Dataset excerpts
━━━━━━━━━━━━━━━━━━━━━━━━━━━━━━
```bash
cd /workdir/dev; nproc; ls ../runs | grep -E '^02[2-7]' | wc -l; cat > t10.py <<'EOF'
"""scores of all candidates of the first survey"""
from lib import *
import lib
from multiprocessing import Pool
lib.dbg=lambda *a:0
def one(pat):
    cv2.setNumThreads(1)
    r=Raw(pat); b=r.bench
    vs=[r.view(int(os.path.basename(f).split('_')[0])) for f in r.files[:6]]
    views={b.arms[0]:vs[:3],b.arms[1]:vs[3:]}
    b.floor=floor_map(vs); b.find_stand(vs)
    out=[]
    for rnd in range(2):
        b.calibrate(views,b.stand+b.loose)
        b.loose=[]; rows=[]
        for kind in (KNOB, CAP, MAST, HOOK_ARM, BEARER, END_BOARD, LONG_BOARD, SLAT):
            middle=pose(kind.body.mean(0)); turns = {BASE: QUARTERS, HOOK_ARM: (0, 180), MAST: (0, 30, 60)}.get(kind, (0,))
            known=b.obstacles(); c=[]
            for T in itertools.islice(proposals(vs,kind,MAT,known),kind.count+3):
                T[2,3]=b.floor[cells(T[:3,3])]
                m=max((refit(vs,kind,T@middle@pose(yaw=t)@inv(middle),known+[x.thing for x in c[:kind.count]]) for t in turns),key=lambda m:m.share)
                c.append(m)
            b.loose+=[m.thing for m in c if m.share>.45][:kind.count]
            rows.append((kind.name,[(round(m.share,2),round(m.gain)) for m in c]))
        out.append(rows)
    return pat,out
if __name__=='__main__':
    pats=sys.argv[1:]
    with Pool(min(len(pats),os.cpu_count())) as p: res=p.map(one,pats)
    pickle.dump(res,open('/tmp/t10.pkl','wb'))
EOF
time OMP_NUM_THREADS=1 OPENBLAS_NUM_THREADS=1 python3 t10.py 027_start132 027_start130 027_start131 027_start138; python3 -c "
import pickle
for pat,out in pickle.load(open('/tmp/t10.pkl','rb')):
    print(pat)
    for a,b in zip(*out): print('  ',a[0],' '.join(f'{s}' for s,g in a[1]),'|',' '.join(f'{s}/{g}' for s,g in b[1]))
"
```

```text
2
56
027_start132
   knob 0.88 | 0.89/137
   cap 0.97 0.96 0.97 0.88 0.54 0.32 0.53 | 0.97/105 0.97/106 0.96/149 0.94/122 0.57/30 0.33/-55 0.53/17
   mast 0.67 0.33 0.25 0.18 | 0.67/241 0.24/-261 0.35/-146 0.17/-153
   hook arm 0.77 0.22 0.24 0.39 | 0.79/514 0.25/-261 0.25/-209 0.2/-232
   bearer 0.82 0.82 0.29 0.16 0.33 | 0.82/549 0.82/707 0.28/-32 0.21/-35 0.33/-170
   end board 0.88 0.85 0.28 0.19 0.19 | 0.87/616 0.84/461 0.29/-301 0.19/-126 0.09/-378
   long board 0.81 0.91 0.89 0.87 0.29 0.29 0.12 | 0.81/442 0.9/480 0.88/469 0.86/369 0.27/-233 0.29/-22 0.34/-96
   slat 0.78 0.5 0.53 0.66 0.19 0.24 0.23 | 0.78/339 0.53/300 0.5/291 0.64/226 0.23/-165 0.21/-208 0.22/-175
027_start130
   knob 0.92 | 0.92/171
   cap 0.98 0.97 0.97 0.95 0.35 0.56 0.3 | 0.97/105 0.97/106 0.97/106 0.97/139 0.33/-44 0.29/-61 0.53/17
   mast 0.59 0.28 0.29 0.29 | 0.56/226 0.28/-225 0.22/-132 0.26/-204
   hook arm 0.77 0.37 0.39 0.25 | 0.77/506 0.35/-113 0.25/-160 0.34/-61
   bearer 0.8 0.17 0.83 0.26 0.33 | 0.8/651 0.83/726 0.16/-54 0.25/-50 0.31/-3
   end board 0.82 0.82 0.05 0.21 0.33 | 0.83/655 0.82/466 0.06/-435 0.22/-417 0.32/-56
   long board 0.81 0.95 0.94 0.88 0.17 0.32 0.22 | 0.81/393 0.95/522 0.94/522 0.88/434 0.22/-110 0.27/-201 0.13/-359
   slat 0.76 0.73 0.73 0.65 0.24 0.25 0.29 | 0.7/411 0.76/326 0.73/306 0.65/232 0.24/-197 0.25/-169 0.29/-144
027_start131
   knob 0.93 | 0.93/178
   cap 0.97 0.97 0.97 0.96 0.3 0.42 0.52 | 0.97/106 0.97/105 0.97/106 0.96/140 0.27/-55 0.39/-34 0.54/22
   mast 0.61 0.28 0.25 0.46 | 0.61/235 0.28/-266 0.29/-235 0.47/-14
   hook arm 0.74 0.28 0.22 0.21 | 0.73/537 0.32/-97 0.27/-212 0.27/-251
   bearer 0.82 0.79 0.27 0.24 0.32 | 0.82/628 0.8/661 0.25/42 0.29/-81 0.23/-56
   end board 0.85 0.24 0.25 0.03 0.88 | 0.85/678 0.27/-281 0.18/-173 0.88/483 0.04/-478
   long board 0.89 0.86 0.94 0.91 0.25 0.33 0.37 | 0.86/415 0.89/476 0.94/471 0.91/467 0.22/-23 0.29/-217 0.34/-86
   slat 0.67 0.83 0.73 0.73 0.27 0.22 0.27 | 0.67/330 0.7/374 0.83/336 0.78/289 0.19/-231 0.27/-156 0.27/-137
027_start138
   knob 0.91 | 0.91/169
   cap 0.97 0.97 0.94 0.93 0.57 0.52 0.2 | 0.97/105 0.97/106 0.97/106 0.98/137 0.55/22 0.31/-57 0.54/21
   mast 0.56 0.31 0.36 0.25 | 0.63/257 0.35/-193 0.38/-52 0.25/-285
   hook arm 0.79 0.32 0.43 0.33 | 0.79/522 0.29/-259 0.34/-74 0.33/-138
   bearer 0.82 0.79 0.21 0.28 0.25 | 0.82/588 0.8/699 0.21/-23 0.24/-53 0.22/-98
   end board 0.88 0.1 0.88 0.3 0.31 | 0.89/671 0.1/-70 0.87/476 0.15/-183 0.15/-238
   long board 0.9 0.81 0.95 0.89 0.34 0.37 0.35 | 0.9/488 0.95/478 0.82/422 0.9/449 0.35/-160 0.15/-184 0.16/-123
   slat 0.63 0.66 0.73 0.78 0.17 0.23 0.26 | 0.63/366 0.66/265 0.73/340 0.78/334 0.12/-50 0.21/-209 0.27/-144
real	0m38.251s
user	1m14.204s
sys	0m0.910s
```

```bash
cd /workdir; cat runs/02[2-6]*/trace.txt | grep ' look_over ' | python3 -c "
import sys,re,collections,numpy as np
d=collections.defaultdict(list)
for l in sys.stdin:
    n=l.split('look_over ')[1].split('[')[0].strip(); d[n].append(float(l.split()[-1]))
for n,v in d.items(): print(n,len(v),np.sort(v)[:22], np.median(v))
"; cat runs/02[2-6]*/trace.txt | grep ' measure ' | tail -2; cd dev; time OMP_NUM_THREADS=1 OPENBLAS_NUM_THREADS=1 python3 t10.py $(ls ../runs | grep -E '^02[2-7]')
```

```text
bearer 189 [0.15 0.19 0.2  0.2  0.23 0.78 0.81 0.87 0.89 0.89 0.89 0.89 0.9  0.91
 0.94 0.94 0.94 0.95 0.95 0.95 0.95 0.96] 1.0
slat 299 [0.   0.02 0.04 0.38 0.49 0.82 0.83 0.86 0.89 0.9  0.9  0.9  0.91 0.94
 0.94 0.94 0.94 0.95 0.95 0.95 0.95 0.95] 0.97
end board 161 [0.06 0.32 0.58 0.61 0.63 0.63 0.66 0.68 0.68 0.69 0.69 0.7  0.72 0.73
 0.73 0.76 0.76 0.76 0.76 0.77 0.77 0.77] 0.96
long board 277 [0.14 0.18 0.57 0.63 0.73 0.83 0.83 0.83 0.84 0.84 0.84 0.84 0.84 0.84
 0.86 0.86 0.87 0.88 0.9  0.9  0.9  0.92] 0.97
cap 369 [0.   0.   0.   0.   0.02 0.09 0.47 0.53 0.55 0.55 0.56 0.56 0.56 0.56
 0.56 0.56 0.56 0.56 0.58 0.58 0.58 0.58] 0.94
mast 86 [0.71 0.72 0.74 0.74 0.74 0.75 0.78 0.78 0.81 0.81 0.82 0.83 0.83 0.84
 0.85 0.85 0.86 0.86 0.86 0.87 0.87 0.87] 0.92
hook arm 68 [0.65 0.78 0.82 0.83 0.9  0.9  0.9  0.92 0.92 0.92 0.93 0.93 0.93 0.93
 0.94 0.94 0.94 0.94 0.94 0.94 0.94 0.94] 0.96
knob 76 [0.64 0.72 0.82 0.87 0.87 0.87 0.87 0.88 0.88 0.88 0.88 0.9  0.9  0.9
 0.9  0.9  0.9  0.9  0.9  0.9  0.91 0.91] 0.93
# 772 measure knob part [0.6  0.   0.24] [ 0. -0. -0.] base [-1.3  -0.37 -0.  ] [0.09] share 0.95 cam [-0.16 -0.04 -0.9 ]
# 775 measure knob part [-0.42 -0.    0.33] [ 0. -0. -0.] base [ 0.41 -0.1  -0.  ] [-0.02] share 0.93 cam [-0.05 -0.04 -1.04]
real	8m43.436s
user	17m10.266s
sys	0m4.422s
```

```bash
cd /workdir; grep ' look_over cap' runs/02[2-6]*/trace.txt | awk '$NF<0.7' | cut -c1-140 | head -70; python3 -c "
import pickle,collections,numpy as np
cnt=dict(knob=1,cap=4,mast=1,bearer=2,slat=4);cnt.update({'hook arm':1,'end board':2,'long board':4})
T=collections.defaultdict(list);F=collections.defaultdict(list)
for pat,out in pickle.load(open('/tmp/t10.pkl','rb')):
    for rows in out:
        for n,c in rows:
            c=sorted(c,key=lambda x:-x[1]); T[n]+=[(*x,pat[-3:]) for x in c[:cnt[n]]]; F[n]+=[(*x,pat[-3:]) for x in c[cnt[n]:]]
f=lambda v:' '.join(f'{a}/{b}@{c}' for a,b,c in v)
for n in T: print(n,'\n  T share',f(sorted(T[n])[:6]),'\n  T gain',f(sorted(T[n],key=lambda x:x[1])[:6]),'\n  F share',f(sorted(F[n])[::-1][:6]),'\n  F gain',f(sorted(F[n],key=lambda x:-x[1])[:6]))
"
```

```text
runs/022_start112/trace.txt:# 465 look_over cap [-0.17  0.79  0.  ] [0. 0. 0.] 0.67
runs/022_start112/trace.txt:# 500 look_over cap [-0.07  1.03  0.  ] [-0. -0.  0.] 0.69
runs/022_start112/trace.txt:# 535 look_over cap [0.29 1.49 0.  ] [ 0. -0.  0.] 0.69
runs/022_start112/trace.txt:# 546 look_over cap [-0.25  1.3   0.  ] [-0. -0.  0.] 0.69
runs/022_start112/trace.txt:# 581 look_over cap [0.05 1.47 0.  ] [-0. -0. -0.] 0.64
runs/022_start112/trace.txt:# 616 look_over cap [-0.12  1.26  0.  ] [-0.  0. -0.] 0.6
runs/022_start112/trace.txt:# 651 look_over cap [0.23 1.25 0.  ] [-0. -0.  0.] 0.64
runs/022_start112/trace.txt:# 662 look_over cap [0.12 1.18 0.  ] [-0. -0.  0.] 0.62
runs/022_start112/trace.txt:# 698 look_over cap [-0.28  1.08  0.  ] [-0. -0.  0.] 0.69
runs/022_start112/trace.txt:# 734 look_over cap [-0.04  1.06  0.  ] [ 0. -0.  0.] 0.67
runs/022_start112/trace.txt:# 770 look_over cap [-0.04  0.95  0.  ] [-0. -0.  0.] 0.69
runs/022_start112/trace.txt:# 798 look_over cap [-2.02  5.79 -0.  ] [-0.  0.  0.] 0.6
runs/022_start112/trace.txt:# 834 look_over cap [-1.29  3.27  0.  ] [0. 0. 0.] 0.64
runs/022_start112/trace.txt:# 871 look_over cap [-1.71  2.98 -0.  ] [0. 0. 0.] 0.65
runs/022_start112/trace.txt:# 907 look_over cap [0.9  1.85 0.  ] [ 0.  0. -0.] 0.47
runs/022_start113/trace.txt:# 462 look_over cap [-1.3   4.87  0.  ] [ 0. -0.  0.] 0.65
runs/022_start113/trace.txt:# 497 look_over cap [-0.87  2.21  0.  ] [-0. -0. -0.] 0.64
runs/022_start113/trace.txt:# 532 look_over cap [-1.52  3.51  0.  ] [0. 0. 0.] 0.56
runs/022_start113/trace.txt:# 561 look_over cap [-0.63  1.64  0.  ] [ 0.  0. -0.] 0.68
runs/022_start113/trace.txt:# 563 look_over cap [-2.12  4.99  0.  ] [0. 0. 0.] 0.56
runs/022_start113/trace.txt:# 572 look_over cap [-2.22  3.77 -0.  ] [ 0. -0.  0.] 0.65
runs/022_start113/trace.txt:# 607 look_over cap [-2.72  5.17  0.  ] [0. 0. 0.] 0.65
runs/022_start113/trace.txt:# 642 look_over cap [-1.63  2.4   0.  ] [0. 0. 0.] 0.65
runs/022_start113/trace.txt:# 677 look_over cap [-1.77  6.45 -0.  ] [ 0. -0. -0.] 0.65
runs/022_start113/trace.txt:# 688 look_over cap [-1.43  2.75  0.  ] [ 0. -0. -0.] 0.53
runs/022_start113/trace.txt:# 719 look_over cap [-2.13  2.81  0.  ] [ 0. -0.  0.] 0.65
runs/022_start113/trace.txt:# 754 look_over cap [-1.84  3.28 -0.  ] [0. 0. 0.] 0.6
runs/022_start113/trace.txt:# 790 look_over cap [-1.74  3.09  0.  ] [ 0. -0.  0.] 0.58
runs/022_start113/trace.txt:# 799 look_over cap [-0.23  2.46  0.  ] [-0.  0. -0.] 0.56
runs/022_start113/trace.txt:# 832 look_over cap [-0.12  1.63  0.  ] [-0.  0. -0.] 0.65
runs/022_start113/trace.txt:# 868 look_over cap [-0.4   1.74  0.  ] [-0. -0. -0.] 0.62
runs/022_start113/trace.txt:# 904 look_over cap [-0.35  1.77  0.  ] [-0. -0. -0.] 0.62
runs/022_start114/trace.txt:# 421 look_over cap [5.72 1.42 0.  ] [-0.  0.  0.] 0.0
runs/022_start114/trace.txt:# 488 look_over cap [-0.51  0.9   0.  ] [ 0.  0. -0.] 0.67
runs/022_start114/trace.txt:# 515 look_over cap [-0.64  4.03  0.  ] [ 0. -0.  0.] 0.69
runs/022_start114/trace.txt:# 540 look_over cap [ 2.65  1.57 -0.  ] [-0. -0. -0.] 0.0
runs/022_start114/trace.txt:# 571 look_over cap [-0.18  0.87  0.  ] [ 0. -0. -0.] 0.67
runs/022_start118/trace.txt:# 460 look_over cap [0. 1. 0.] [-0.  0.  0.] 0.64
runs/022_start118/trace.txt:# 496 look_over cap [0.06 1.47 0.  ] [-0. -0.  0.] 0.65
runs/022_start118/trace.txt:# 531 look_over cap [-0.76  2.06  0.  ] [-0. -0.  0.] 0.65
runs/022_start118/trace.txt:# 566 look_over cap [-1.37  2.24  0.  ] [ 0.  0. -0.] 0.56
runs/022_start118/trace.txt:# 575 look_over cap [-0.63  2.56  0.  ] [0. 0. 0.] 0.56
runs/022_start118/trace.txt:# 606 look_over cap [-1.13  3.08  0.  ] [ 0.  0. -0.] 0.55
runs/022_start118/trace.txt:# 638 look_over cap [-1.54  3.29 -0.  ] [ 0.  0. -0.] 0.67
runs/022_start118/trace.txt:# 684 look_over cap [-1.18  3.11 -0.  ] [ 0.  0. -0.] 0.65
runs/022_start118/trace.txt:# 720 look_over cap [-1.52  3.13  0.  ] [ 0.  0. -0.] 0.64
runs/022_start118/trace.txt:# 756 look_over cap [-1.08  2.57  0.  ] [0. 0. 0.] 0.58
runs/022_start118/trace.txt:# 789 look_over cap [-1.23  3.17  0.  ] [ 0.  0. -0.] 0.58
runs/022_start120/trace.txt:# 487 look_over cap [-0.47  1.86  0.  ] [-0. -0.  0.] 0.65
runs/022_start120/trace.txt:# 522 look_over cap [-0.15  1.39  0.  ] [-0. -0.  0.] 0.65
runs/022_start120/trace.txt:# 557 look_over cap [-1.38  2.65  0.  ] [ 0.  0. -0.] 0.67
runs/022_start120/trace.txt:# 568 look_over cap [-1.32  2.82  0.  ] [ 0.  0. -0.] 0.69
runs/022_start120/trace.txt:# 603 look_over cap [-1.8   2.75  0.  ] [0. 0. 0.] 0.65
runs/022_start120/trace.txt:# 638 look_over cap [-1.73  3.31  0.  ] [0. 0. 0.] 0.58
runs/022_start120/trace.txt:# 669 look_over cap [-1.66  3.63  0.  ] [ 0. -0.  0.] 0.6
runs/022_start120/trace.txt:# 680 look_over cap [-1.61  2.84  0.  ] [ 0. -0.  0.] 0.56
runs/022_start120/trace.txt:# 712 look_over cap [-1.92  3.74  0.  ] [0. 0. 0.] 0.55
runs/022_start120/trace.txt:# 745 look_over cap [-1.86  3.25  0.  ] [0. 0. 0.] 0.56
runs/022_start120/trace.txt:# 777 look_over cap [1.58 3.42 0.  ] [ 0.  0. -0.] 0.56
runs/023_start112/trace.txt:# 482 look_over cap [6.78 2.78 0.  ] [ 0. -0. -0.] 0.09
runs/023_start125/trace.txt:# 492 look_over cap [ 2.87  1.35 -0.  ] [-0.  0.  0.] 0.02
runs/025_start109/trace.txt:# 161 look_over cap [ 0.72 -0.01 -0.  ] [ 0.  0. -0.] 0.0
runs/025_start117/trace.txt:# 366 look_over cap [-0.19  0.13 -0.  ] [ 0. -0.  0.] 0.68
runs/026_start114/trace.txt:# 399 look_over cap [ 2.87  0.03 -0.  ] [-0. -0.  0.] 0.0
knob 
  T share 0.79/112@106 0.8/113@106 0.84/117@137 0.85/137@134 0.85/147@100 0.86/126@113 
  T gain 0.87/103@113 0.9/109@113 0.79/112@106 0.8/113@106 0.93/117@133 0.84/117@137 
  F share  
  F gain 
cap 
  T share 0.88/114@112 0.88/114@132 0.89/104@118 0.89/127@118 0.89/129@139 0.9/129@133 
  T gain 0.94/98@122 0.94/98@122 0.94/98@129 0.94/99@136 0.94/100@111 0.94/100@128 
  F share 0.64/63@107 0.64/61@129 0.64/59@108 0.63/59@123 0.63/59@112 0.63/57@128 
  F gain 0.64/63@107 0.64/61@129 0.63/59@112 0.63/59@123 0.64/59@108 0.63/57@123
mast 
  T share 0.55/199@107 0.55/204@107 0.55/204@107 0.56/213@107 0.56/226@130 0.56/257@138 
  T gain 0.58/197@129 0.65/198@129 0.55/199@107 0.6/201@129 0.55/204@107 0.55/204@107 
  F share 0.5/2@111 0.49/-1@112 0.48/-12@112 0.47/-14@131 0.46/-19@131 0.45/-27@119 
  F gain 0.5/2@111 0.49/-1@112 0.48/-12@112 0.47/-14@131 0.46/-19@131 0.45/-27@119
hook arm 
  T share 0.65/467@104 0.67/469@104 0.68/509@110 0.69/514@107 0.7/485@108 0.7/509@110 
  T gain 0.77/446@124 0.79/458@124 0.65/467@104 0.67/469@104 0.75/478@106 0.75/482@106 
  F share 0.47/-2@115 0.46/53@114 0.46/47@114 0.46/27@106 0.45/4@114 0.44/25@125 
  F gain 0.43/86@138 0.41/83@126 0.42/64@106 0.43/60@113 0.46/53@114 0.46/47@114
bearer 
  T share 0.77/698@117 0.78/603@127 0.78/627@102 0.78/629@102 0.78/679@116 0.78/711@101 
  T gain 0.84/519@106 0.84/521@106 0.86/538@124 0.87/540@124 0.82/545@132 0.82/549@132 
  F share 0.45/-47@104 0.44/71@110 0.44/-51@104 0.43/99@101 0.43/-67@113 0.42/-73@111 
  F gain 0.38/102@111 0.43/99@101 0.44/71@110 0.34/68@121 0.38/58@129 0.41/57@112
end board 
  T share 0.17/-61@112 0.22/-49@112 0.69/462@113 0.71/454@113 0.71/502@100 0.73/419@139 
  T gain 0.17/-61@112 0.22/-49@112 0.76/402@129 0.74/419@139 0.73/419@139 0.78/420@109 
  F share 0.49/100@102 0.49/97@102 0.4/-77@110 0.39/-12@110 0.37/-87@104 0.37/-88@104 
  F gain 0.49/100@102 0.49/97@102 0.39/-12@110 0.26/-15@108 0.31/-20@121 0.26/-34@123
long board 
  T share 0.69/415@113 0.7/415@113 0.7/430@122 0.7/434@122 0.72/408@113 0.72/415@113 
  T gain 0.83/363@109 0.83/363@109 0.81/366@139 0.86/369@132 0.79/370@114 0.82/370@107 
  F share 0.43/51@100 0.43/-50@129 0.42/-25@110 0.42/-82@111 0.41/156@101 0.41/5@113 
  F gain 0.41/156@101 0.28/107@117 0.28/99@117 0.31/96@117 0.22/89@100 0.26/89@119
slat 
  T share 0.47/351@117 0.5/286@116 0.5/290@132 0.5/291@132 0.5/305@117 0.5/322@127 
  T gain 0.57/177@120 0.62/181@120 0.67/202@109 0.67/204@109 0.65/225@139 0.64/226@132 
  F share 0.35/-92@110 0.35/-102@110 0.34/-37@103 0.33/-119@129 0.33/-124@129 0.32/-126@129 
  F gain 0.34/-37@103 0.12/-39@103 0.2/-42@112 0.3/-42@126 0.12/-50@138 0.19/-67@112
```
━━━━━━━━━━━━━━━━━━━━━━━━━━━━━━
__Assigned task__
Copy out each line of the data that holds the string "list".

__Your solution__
d=collections.defaultdict(list)
T=collections.defaultdict(list);F=collections.defaultdict(list)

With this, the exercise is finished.